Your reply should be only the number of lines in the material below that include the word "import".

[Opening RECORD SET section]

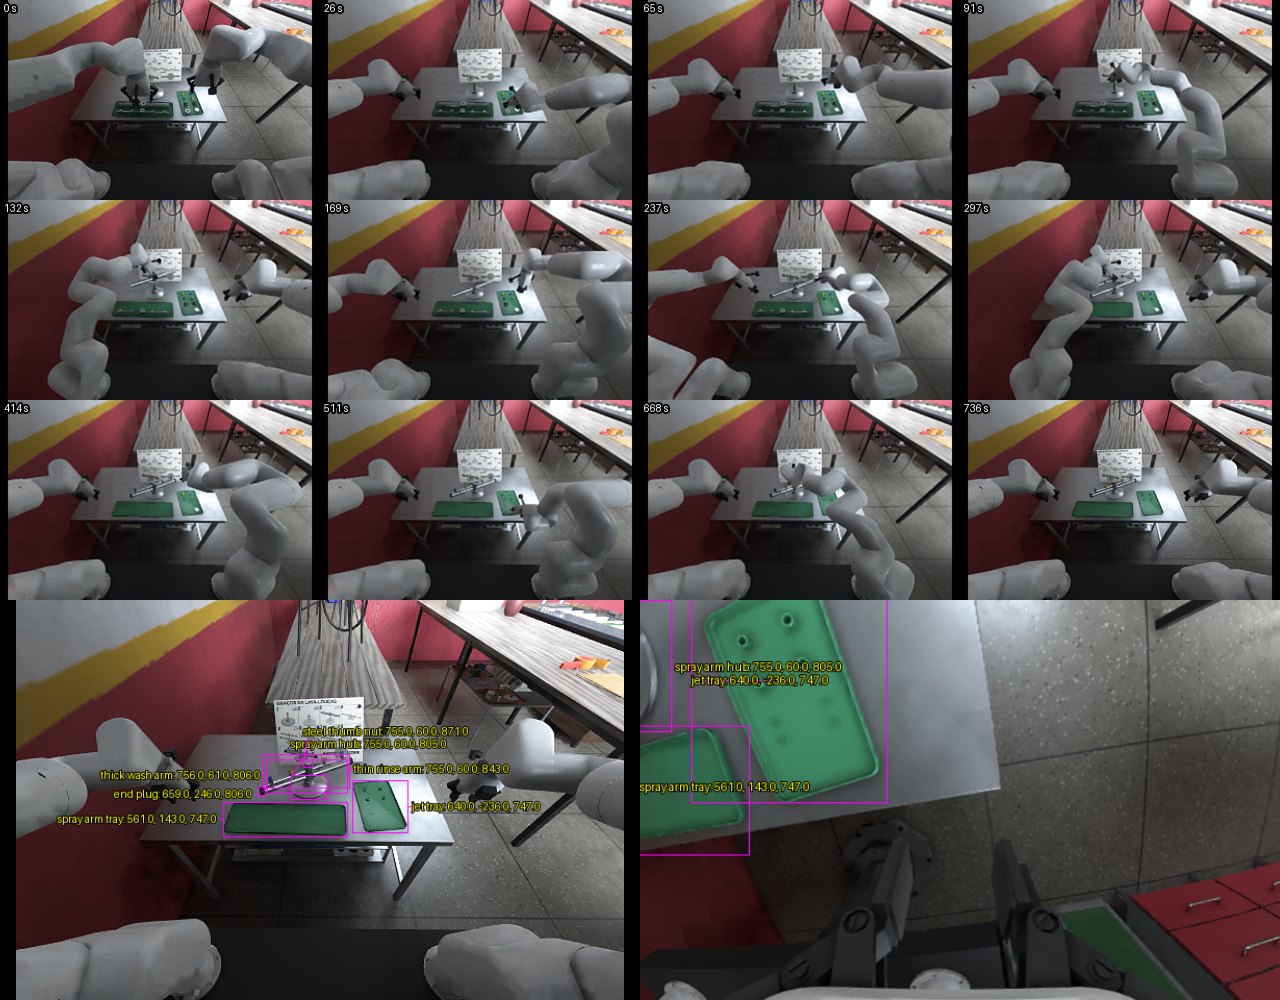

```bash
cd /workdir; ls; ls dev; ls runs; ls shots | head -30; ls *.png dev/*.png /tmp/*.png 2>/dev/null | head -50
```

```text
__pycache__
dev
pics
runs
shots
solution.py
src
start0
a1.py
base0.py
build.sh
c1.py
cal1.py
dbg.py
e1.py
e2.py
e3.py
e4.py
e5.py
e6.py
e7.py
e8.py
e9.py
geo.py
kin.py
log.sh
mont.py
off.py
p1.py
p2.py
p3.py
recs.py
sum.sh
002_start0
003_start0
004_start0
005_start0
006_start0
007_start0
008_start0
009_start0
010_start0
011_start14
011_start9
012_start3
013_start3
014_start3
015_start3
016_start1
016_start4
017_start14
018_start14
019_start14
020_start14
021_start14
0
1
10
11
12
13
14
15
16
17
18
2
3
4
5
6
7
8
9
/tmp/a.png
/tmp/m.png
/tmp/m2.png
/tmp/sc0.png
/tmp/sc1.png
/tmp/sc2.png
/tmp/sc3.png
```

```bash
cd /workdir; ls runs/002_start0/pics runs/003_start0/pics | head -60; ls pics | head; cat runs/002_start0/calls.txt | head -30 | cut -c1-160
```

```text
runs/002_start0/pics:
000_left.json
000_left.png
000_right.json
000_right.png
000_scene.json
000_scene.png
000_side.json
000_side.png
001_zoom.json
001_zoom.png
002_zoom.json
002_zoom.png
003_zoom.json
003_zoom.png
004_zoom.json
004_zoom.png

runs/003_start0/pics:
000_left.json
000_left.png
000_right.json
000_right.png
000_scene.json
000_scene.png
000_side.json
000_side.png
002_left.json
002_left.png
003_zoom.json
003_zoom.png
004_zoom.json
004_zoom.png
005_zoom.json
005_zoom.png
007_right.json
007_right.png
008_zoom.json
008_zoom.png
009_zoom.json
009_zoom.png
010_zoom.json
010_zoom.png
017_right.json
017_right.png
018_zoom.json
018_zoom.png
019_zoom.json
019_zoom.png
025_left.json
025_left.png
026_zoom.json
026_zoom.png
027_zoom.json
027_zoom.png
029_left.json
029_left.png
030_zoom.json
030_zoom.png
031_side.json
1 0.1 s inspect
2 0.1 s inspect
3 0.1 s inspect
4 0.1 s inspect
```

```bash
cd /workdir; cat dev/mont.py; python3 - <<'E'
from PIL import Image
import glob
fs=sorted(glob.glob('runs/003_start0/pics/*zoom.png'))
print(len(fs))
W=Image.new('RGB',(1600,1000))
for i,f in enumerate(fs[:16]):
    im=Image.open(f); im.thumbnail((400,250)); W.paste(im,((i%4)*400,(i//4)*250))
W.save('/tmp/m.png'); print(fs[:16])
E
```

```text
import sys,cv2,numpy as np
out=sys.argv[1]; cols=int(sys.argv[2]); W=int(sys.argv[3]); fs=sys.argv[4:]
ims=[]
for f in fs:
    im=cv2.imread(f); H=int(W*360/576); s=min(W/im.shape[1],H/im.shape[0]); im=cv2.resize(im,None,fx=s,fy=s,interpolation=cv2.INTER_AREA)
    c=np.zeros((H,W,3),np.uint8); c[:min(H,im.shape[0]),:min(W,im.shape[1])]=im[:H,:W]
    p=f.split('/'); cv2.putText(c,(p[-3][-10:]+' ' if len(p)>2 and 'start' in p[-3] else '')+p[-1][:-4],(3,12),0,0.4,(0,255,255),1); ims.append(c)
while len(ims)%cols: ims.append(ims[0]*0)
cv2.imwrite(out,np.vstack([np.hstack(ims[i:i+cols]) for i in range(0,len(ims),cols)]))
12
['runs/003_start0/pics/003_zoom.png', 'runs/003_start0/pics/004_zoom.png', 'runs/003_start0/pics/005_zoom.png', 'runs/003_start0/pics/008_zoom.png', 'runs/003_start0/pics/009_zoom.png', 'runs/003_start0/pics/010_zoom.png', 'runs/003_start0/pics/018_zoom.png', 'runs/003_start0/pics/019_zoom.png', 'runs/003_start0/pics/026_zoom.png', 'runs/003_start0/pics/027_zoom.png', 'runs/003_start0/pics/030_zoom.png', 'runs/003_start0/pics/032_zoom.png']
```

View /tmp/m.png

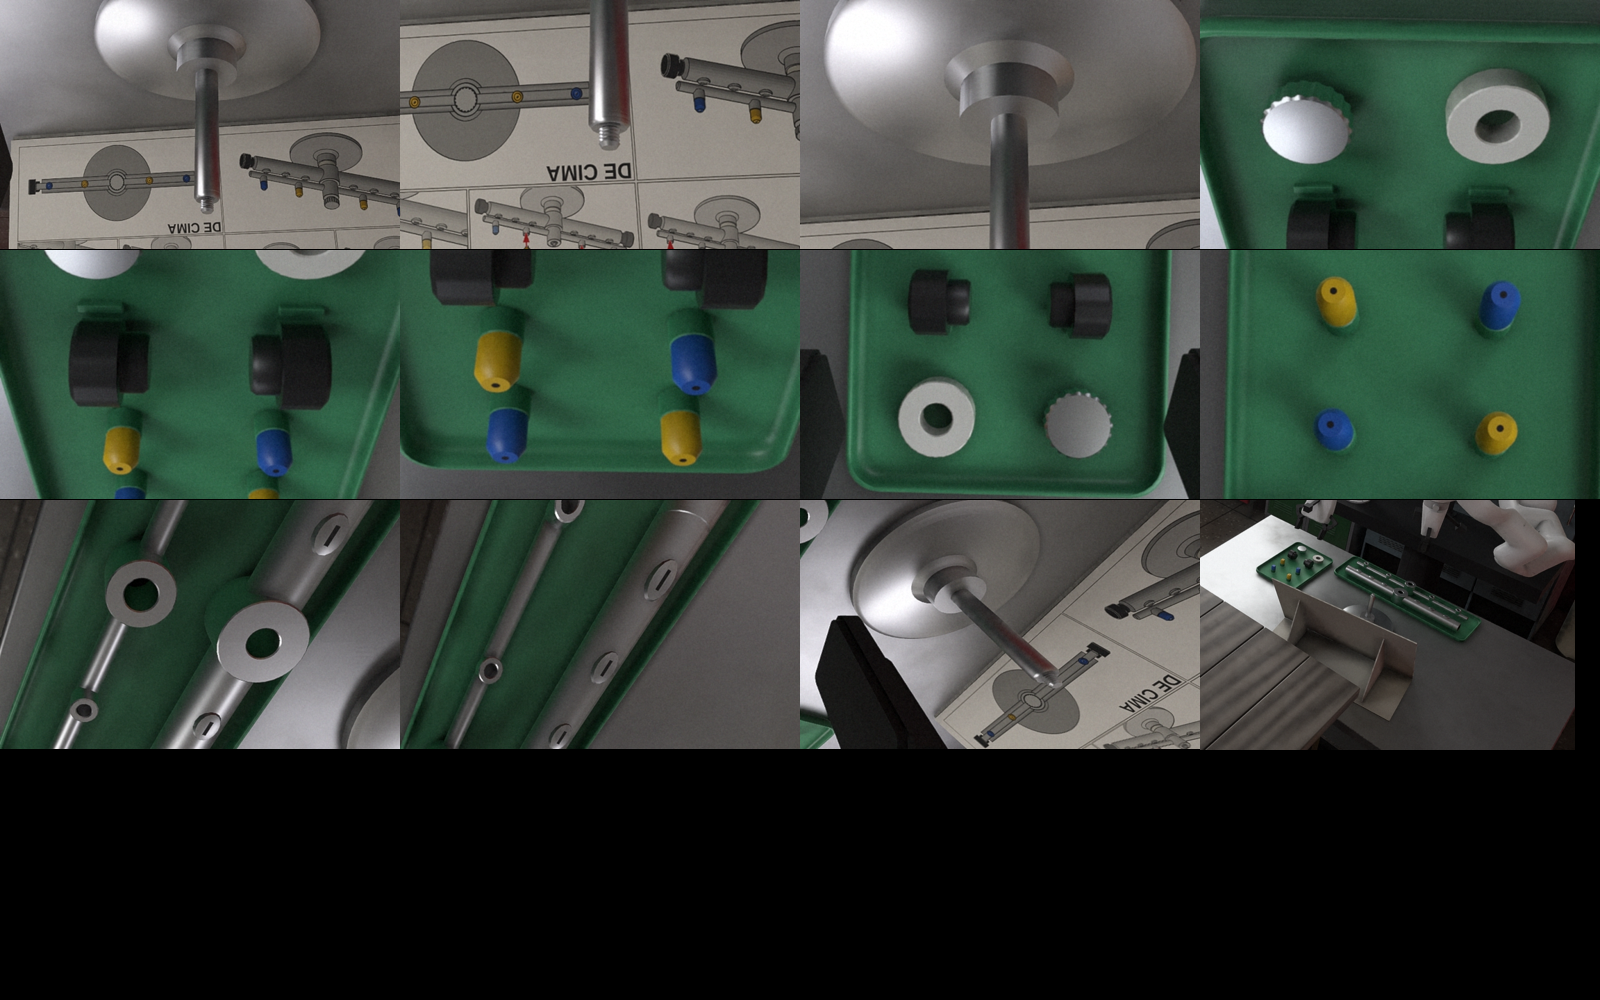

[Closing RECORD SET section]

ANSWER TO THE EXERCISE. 3